Duke Zhao, suaminya, masuk ke dalam ruangan dengan penampilan yang sangat mengesankan. Pakaian resmi yang dikenakannya berkilau di bawah cahaya lampu, dan jubah merah yang menyelimuti tubuhnya menandakan statusnya sebagai seorang duke. Tak ada senyuman ketika ia melihat Mei Yan, dan hatinya terasa bergetar saat Duke mendekatinya, ia tahu setitik rasa cinta itu masih ada dalam hatinya, sulit untuk di hapus meskipun ia tahu lelaki yang menjadi suaminya ini tak pernah mencintainya sedikit pun.

“Duches, jangan membuat keributan seperti pesta ataupun festival sebelumnya,” ucap Duke Zhao, dengan tegas, mata nya menyorot tajam penuh ancaman. “Bersikap lah seperti tidak pernah terjadi sesuatu di hadapan raja.”

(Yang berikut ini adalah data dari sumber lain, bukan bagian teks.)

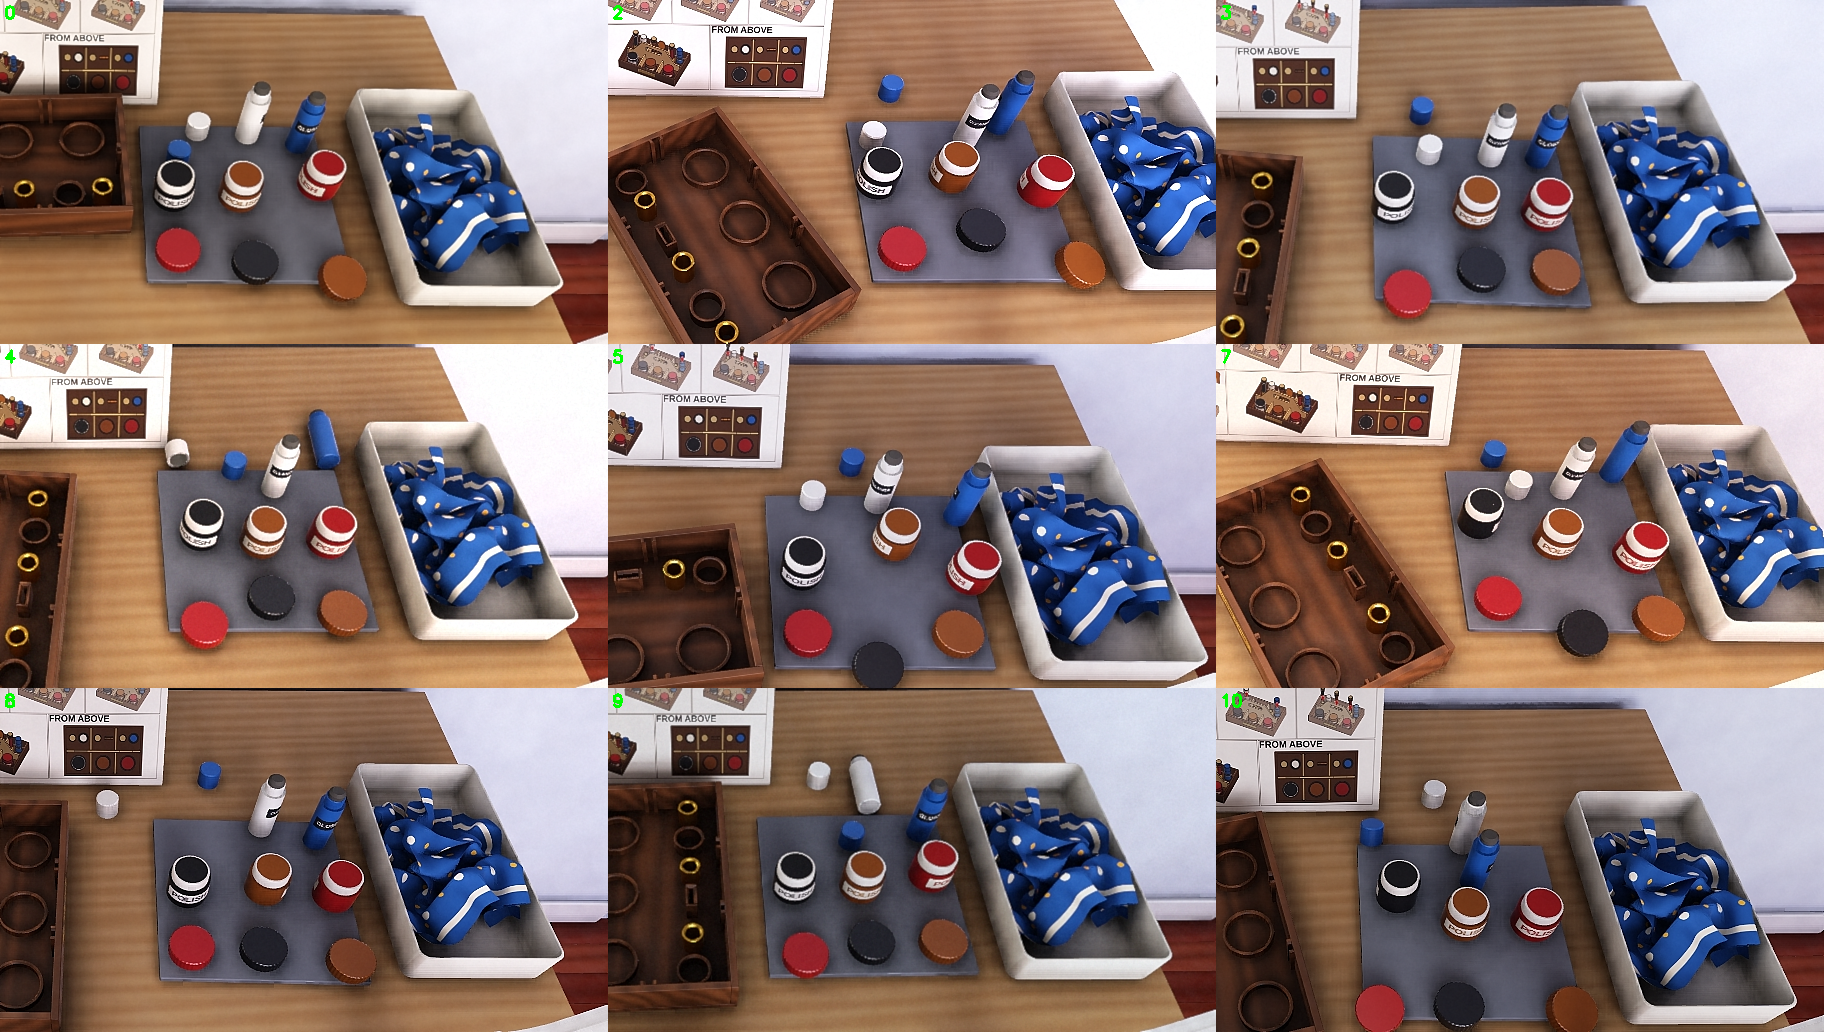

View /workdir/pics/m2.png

Mereka berdua meninggalkan kediaman dan menuju istana, di mana festival telah dimulai. Lampu-lampu berkilau menghiasi taman, menambah keindahan malam yang bercahaya. Ketika mereka tiba, suara riuh dan tawa mengalun, mengisi udara dengan semangat kebahagiaan.

Di antara kerumunan, Mei Yan melihat banyak wajah yang dikenal, namun yang paling mencolok adalah sosok Tuan Muda Xu yang berdiri di dekat panggung. Ia dikelilingi oleh teman-teman dan kerabat, wajahnya bersinar dalam cahaya lampu. Dengan senyum lebar, ia tampak begitu memikat, seolah magnet bagi semua orang di sekitarnya.

“Lihatlah, itu Tuan Muda Xu,” kata adik Duke yang kebetulan bertemu mereka di pintu masuk sambil menunjuk ke arah pria yang dimaksud. “Dia sangat dihormati di kalangan keluarga bangsawan. Semua orang menantikan penampilannya.”